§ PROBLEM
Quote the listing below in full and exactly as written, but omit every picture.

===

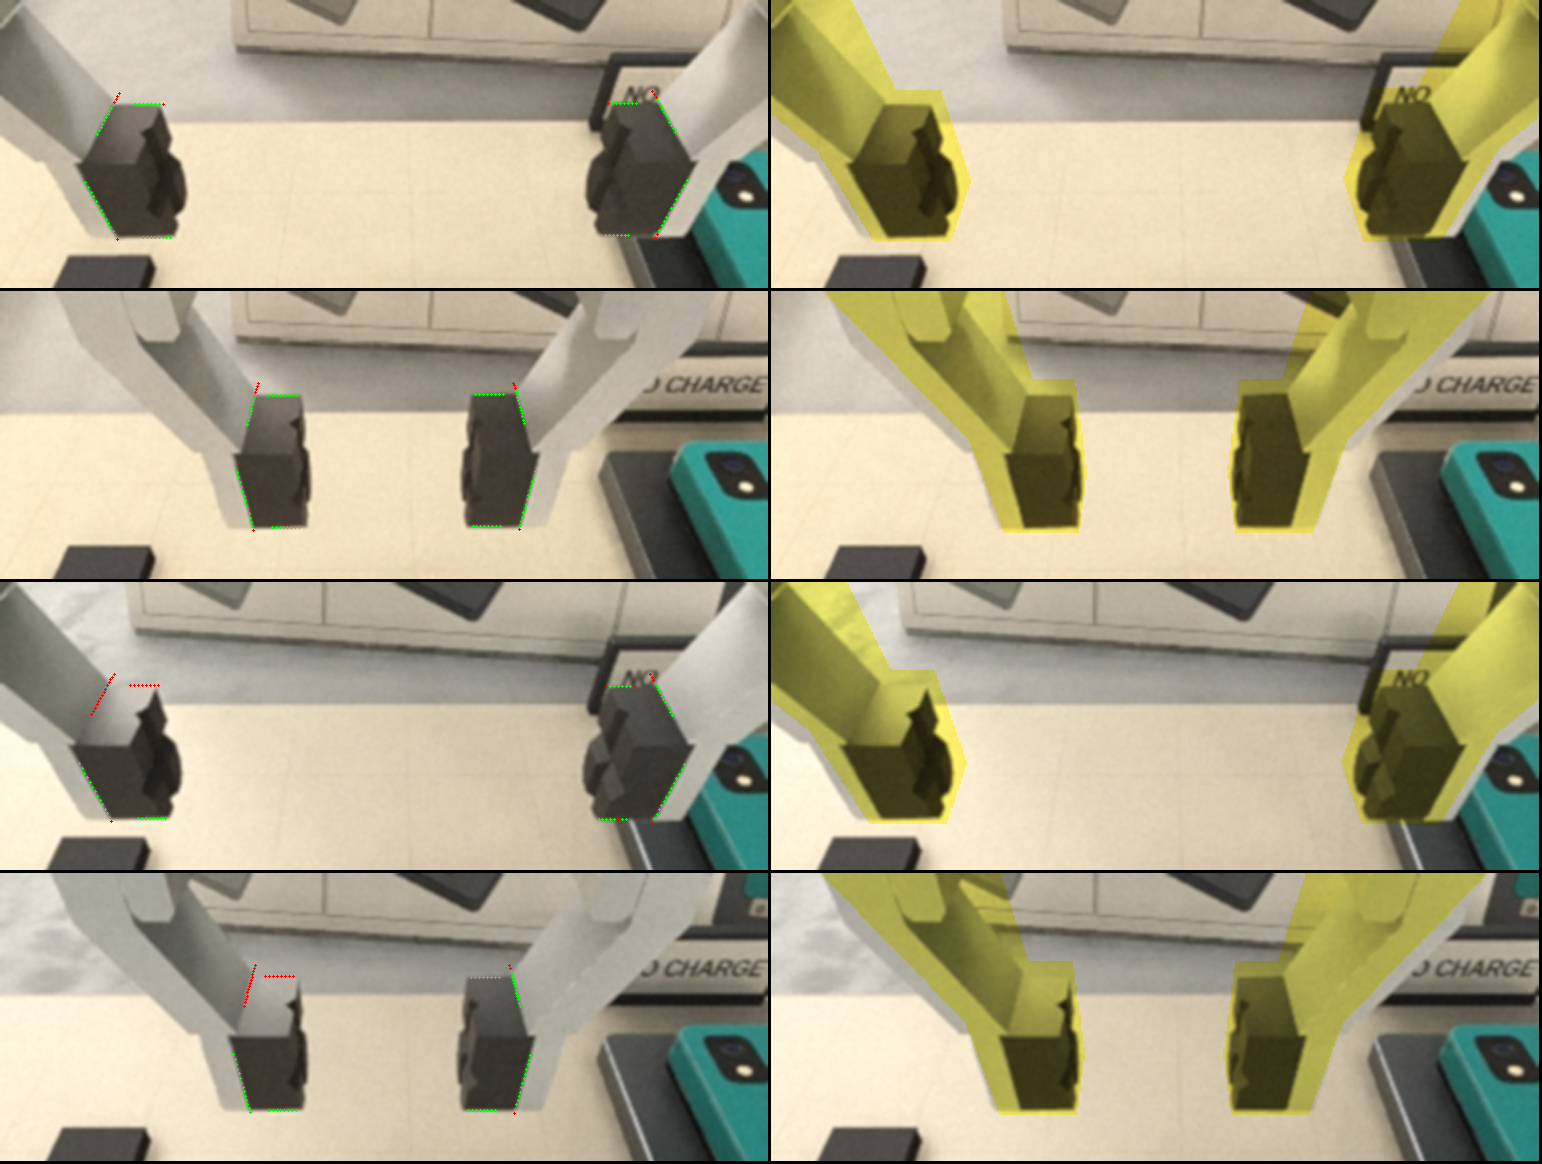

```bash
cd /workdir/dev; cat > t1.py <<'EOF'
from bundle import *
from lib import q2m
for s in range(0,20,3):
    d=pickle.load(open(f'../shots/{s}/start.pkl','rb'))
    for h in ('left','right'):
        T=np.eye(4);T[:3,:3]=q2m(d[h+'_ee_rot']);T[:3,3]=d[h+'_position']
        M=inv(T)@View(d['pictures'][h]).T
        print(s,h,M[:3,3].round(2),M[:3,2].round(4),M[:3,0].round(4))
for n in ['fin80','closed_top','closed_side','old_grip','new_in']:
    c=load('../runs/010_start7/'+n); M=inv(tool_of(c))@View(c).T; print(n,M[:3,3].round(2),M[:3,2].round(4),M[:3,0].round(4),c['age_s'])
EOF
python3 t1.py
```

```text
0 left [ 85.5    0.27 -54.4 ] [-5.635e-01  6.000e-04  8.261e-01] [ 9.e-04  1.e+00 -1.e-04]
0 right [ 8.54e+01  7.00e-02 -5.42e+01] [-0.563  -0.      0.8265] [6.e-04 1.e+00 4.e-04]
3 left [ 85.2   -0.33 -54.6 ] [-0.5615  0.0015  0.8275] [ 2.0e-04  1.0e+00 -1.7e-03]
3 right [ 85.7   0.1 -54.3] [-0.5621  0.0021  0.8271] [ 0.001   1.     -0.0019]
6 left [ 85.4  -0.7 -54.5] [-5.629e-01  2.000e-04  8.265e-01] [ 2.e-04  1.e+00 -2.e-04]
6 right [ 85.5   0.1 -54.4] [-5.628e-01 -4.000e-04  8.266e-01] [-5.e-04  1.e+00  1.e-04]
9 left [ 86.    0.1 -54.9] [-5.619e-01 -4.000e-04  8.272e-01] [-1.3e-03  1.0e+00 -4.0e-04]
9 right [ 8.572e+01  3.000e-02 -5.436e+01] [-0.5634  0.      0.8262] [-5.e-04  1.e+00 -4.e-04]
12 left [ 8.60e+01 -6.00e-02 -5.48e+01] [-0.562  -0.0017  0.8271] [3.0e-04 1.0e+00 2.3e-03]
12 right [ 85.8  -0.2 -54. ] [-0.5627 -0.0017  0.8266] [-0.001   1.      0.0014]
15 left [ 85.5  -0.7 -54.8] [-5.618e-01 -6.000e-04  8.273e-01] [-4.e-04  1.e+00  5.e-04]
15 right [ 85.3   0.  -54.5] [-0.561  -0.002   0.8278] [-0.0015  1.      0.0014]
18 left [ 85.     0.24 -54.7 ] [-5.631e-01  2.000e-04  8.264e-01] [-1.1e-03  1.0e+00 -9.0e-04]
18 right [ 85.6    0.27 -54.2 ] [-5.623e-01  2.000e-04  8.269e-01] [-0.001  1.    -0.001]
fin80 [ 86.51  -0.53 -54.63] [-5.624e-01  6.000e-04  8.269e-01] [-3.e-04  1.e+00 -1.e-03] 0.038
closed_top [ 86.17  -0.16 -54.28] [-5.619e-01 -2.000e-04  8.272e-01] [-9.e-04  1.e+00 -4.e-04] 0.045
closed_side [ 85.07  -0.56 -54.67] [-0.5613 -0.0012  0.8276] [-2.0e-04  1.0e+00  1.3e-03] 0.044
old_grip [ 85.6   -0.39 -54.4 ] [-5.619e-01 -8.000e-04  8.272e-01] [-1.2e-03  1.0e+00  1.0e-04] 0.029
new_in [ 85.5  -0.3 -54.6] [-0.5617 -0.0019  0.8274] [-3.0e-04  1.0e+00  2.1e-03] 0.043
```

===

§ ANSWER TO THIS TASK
```bash
cd /workdir/dev; cat > t1.py <<'EOF'
from bundle import *
from lib import q2m
for s in range(0,20,3):
    d=pickle.load(open(f'../shots/{s}/start.pkl','rb'))
    for h in ('left','right'):
        T=np.eye(4);T[:3,:3]=q2m(d[h+'_ee_rot']);T[:3,3]=d[h+'_position']
        M=inv(T)@View(d['pictures'][h]).T
        print(s,h,M[:3,3].round(2),M[:3,2].round(4),M[:3,0].round(4))
for n in ['fin80','closed_top','closed_side','old_grip','new_in']:
    c=load('../runs/010_start7/'+n); M=inv(tool_of(c))@View(c).T; print(n,M[:3,3].round(2),M[:3,2].round(4),M[:3,0].round(4),c['age_s'])
EOF
python3 t1.py
```

```text
0 left [ 85.5    0.27 -54.4 ] [-5.635e-01  6.000e-04  8.261e-01] [ 9.e-04  1.e+00 -1.e-04]
0 right [ 8.54e+01  7.00e-02 -5.42e+01] [-0.563  -0.      0.8265] [6.e-04 1.e+00 4.e-04]
3 left [ 85.2   -0.33 -54.6 ] [-0.5615  0.0015  0.8275] [ 2.0e-04  1.0e+00 -1.7e-03]
3 right [ 85.7   0.1 -54.3] [-0.5621  0.0021  0.8271] [ 0.001   1.     -0.0019]
6 left [ 85.4  -0.7 -54.5] [-5.629e-01  2.000e-04  8.265e-01] [ 2.e-04  1.e+00 -2.e-04]
6 right [ 85.5   0.1 -54.4] [-5.628e-01 -4.000e-04  8.266e-01] [-5.e-04  1.e+00  1.e-04]
9 left [ 86.    0.1 -54.9] [-5.619e-01 -4.000e-04  8.272e-01] [-1.3e-03  1.0e+00 -4.0e-04]
9 right [ 8.572e+01  3.000e-02 -5.436e+01] [-0.5634  0.      0.8262] [-5.e-04  1.e+00 -4.e-04]
12 left [ 8.60e+01 -6.00e-02 -5.48e+01] [-0.562  -0.0017  0.8271] [3.0e-04 1.0e+00 2.3e-03]
12 right [ 85.8  -0.2 -54. ] [-0.5627 -0.0017  0.8266] [-0.001   1.      0.0014]
15 left [ 85.5  -0.7 -54.8] [-5.618e-01 -6.000e-04  8.273e-01] [-4.e-04  1.e+00  5.e-04]
15 right [ 85.3   0.  -54.5] [-0.561  -0.002   0.8278] [-0.0015  1.      0.0014]
18 left [ 85.     0.24 -54.7 ] [-5.631e-01  2.000e-04  8.264e-01] [-1.1e-03  1.0e+00 -9.0e-04]
18 right [ 85.6    0.27 -54.2 ] [-5.623e-01  2.000e-04  8.269e-01] [-0.001  1.    -0.001]
fin80 [ 86.51  -0.53 -54.63] [-5.624e-01  6.000e-04  8.269e-01] [-3.e-04  1.e+00 -1.e-03] 0.038
closed_top [ 86.17  -0.16 -54.28] [-5.619e-01 -2.000e-04  8.272e-01] [-9.e-04  1.e+00 -4.e-04] 0.045
closed_side [ 85.07  -0.56 -54.67] [-0.5613 -0.0012  0.8276] [-2.0e-04  1.0e+00  1.3e-03] 0.044
old_grip [ 85.6   -0.39 -54.4 ] [-5.619e-01 -8.000e-04  8.272e-01] [-1.2e-03  1.0e+00  1.0e-04] 0.029
new_in [ 85.5  -0.3 -54.6] [-0.5617 -0.0019  0.8274] [-3.0e-04  1.0e+00  2.1e-03] 0.043
```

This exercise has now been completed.